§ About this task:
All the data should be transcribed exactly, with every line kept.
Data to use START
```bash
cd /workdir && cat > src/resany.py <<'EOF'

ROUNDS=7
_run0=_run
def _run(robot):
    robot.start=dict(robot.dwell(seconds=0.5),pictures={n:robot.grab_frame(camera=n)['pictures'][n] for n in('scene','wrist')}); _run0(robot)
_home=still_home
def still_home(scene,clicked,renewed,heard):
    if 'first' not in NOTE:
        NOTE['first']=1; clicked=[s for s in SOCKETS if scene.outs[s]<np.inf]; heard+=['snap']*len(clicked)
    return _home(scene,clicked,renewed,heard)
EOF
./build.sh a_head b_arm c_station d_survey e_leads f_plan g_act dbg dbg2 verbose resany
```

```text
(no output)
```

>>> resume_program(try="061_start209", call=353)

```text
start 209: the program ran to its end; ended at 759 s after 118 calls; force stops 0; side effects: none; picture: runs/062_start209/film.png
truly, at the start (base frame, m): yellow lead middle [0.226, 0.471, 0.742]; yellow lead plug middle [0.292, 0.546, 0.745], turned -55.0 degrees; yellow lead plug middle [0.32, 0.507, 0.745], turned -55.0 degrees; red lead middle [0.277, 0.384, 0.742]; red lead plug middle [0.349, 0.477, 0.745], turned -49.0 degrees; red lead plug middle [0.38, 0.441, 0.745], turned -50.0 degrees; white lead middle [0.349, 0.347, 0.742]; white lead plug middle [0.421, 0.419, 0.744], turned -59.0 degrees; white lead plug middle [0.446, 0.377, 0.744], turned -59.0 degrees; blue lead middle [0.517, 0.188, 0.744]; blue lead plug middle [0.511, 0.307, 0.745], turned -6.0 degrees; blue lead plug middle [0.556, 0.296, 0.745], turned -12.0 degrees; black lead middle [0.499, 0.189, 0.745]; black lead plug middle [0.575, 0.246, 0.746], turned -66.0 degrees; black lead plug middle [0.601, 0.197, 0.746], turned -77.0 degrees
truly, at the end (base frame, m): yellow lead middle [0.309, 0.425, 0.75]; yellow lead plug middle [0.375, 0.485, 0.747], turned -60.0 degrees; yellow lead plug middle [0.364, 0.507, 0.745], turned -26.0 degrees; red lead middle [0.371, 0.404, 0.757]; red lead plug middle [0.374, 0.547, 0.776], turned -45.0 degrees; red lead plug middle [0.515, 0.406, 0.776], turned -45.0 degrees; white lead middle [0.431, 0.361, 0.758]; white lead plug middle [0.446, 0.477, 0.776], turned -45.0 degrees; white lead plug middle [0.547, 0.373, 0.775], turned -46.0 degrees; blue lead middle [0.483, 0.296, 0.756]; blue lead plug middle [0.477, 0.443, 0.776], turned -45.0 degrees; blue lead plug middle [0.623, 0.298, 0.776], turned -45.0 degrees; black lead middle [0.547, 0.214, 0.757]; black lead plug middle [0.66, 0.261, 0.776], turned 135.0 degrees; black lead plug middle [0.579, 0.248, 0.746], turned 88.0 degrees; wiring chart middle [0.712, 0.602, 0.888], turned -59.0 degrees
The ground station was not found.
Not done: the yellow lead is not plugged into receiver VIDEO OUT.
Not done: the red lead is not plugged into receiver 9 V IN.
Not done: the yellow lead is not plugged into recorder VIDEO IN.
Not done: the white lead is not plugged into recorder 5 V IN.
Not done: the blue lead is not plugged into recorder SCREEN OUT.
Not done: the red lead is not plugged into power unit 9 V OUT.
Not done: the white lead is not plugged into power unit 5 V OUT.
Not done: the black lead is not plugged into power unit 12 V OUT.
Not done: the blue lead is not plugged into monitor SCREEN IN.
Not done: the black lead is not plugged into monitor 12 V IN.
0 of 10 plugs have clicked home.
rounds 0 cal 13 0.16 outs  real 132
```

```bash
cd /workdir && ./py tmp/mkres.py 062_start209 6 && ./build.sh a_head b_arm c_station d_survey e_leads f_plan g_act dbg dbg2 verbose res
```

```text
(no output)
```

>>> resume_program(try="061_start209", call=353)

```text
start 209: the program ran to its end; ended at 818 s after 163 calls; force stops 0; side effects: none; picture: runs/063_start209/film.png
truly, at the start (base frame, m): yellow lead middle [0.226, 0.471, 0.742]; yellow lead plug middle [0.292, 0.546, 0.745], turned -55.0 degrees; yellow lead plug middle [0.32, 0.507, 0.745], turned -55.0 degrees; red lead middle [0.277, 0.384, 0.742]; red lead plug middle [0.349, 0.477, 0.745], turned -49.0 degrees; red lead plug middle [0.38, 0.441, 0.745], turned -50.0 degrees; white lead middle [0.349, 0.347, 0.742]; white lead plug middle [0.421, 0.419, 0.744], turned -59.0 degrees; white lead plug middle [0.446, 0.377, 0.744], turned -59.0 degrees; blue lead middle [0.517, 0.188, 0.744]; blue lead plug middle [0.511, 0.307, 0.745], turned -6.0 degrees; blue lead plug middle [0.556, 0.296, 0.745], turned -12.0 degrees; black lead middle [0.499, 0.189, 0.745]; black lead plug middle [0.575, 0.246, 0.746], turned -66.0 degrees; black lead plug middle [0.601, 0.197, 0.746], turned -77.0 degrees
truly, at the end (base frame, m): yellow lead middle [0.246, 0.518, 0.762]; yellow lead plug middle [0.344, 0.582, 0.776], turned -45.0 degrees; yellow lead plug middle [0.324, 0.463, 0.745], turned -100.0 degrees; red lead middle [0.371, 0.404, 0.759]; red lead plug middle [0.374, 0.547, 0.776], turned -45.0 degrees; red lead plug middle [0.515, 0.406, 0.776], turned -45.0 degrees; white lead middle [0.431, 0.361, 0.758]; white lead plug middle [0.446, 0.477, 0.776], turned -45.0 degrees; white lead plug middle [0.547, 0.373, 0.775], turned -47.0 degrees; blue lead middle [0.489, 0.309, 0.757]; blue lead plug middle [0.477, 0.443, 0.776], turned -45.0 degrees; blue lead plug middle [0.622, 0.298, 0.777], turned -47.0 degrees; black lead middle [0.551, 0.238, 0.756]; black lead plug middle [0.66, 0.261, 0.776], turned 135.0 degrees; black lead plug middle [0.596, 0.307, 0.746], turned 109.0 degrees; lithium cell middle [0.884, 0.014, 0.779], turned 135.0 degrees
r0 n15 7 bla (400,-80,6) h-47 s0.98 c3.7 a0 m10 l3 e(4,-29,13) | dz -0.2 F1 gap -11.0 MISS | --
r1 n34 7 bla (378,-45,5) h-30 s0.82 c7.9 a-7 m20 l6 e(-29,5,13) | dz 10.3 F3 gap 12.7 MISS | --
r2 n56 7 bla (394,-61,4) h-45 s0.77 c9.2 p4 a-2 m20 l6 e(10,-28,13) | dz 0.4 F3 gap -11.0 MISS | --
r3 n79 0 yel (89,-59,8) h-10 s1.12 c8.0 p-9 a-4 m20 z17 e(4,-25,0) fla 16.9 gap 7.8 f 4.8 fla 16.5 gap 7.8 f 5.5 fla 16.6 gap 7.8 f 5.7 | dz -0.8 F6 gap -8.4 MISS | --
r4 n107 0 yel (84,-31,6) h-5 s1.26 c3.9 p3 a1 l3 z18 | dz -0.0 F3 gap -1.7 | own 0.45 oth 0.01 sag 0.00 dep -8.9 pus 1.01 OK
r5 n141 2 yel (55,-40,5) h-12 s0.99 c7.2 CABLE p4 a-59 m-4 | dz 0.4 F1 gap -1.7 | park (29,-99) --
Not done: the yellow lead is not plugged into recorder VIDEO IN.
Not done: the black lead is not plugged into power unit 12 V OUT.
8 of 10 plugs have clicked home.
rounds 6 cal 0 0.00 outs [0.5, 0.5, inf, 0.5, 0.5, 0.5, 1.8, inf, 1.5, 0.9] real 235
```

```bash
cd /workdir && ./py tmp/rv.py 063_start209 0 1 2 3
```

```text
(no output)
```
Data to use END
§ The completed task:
```bash
cd /workdir && cat > src/resany.py <<'EOF'

ROUNDS=7
_run0=_run
def _run(robot):
    robot.start=dict(robot.dwell(seconds=0.5),pictures={n:robot.grab_frame(camera=n)['pictures'][n] for n in('scene','wrist')}); _run0(robot)
_home=still_home
def still_home(scene,clicked,renewed,heard):
    if 'first' not in NOTE:
        NOTE['first']=1; clicked=[s for s in SOCKETS if scene.outs[s]<np.inf]; heard+=['snap']*len(clicked)
    return _home(scene,clicked,renewed,heard)
EOF
./build.sh a_head b_arm c_station d_survey e_leads f_plan g_act dbg dbg2 verbose resany
```

```text
(no output)
```

>>> resume_program(try="061_start209", call=353)

```text
start 209: the program ran to its end; ended at 759 s after 118 calls; force stops 0; side effects: none; picture: runs/062_start209/film.png
truly, at the start (base frame, m): yellow lead middle [0.226, 0.471, 0.742]; yellow lead plug middle [0.292, 0.546, 0.745], turned -55.0 degrees; yellow lead plug middle [0.32, 0.507, 0.745], turned -55.0 degrees; red lead middle [0.277, 0.384, 0.742]; red lead plug middle [0.349, 0.477, 0.745], turned -49.0 degrees; red lead plug middle [0.38, 0.441, 0.745], turned -50.0 degrees; white lead middle [0.349, 0.347, 0.742]; white lead plug middle [0.421, 0.419, 0.744], turned -59.0 degrees; white lead plug middle [0.446, 0.377, 0.744], turned -59.0 degrees; blue lead middle [0.517, 0.188, 0.744]; blue lead plug middle [0.511, 0.307, 0.745], turned -6.0 degrees; blue lead plug middle [0.556, 0.296, 0.745], turned -12.0 degrees; black lead middle [0.499, 0.189, 0.745]; black lead plug middle [0.575, 0.246, 0.746], turned -66.0 degrees; black lead plug middle [0.601, 0.197, 0.746], turned -77.0 degrees
truly, at the end (base frame, m): yellow lead middle [0.309, 0.425, 0.75]; yellow lead plug middle [0.375, 0.485, 0.747], turned -60.0 degrees; yellow lead plug middle [0.364, 0.507, 0.745], turned -26.0 degrees; red lead middle [0.371, 0.404, 0.757]; red lead plug middle [0.374, 0.547, 0.776], turned -45.0 degrees; red lead plug middle [0.515, 0.406, 0.776], turned -45.0 degrees; white lead middle [0.431, 0.361, 0.758]; white lead plug middle [0.446, 0.477, 0.776], turned -45.0 degrees; white lead plug middle [0.547, 0.373, 0.775], turned -46.0 degrees; blue lead middle [0.483, 0.296, 0.756]; blue lead plug middle [0.477, 0.443, 0.776], turned -45.0 degrees; blue lead plug middle [0.623, 0.298, 0.776], turned -45.0 degrees; black lead middle [0.547, 0.214, 0.757]; black lead plug middle [0.66, 0.261, 0.776], turned 135.0 degrees; black lead plug middle [0.579, 0.248, 0.746], turned 88.0 degrees; wiring chart middle [0.712, 0.602, 0.888], turned -59.0 degrees
The ground station was not found.
Not done: the yellow lead is not plugged into receiver VIDEO OUT.
Not done: the red lead is not plugged into receiver 9 V IN.
Not done: the yellow lead is not plugged into recorder VIDEO IN.
Not done: the white lead is not plugged into recorder 5 V IN.
Not done: the blue lead is not plugged into recorder SCREEN OUT.
Not done: the red lead is not plugged into power unit 9 V OUT.
Not done: the white lead is not plugged into power unit 5 V OUT.
Not done: the black lead is not plugged into power unit 12 V OUT.
Not done: the blue lead is not plugged into monitor SCREEN IN.
Not done: the black lead is not plugged into monitor 12 V IN.
0 of 10 plugs have clicked home.
rounds 0 cal 13 0.16 outs  real 132
```

```bash
cd /workdir && ./py tmp/mkres.py 062_start209 6 && ./build.sh a_head b_arm c_station d_survey e_leads f_plan g_act dbg dbg2 verbose res
```

```text
(no output)
```

>>> resume_program(try="061_start209", call=353)

```text
start 209: the program ran to its end; ended at 818 s after 163 calls; force stops 0; side effects: none; picture: runs/063_start209/film.png
truly, at the start (base frame, m): yellow lead middle [0.226, 0.471, 0.742]; yellow lead plug middle [0.292, 0.546, 0.745], turned -55.0 degrees; yellow lead plug middle [0.32, 0.507, 0.745], turned -55.0 degrees; red lead middle [0.277, 0.384, 0.742]; red lead plug middle [0.349, 0.477, 0.745], turned -49.0 degrees; red lead plug middle [0.38, 0.441, 0.745], turned -50.0 degrees; white lead middle [0.349, 0.347, 0.742]; white lead plug middle [0.421, 0.419, 0.744], turned -59.0 degrees; white lead plug middle [0.446, 0.377, 0.744], turned -59.0 degrees; blue lead middle [0.517, 0.188, 0.744]; blue lead plug middle [0.511, 0.307, 0.745], turned -6.0 degrees; blue lead plug middle [0.556, 0.296, 0.745], turned -12.0 degrees; black lead middle [0.499, 0.189, 0.745]; black lead plug middle [0.575, 0.246, 0.746], turned -66.0 degrees; black lead plug middle [0.601, 0.197, 0.746], turned -77.0 degrees
truly, at the end (base frame, m): yellow lead middle [0.246, 0.518, 0.762]; yellow lead plug middle [0.344, 0.582, 0.776], turned -45.0 degrees; yellow lead plug middle [0.324, 0.463, 0.745], turned -100.0 degrees; red lead middle [0.371, 0.404, 0.759]; red lead plug middle [0.374, 0.547, 0.776], turned -45.0 degrees; red lead plug middle [0.515, 0.406, 0.776], turned -45.0 degrees; white lead middle [0.431, 0.361, 0.758]; white lead plug middle [0.446, 0.477, 0.776], turned -45.0 degrees; white lead plug middle [0.547, 0.373, 0.775], turned -47.0 degrees; blue lead middle [0.489, 0.309, 0.757]; blue lead plug middle [0.477, 0.443, 0.776], turned -45.0 degrees; blue lead plug middle [0.622, 0.298, 0.777], turned -47.0 degrees; black lead middle [0.551, 0.238, 0.756]; black lead plug middle [0.66, 0.261, 0.776], turned 135.0 degrees; black lead plug middle [0.596, 0.307, 0.746], turned 109.0 degrees; lithium cell middle [0.884, 0.014, 0.779], turned 135.0 degrees
r0 n15 7 bla (400,-80,6) h-47 s0.98 c3.7 a0 m10 l3 e(4,-29,13) | dz -0.2 F1 gap -11.0 MISS | --
r1 n34 7 bla (378,-45,5) h-30 s0.82 c7.9 a-7 m20 l6 e(-29,5,13) | dz 10.3 F3 gap 12.7 MISS | --
r2 n56 7 bla (394,-61,4) h-45 s0.77 c9.2 p4 a-2 m20 l6 e(10,-28,13) | dz 0.4 F3 gap -11.0 MISS | --
r3 n79 0 yel (89,-59,8) h-10 s1.12 c8.0 p-9 a-4 m20 z17 e(4,-25,0) fla 16.9 gap 7.8 f 4.8 fla 16.5 gap 7.8 f 5.5 fla 16.6 gap 7.8 f 5.7 | dz -0.8 F6 gap -8.4 MISS | --
r4 n107 0 yel (84,-31,6) h-5 s1.26 c3.9 p3 a1 l3 z18 | dz -0.0 F3 gap -1.7 | own 0.45 oth 0.01 sag 0.00 dep -8.9 pus 1.01 OK
r5 n141 2 yel (55,-40,5) h-12 s0.99 c7.2 CABLE p4 a-59 m-4 | dz 0.4 F1 gap -1.7 | park (29,-99) --
Not done: the yellow lead is not plugged into recorder VIDEO IN.
Not done: the black lead is not plugged into power unit 12 V OUT.
8 of 10 plugs have clicked home.
rounds 6 cal 0 0.00 outs [0.5, 0.5, inf, 0.5, 0.5, 0.5, 1.8, inf, 1.5, 0.9] real 235
```

```bash
cd /workdir && ./py tmp/rv.py 063_start209 0 1 2 3
```

```text
(no output)
```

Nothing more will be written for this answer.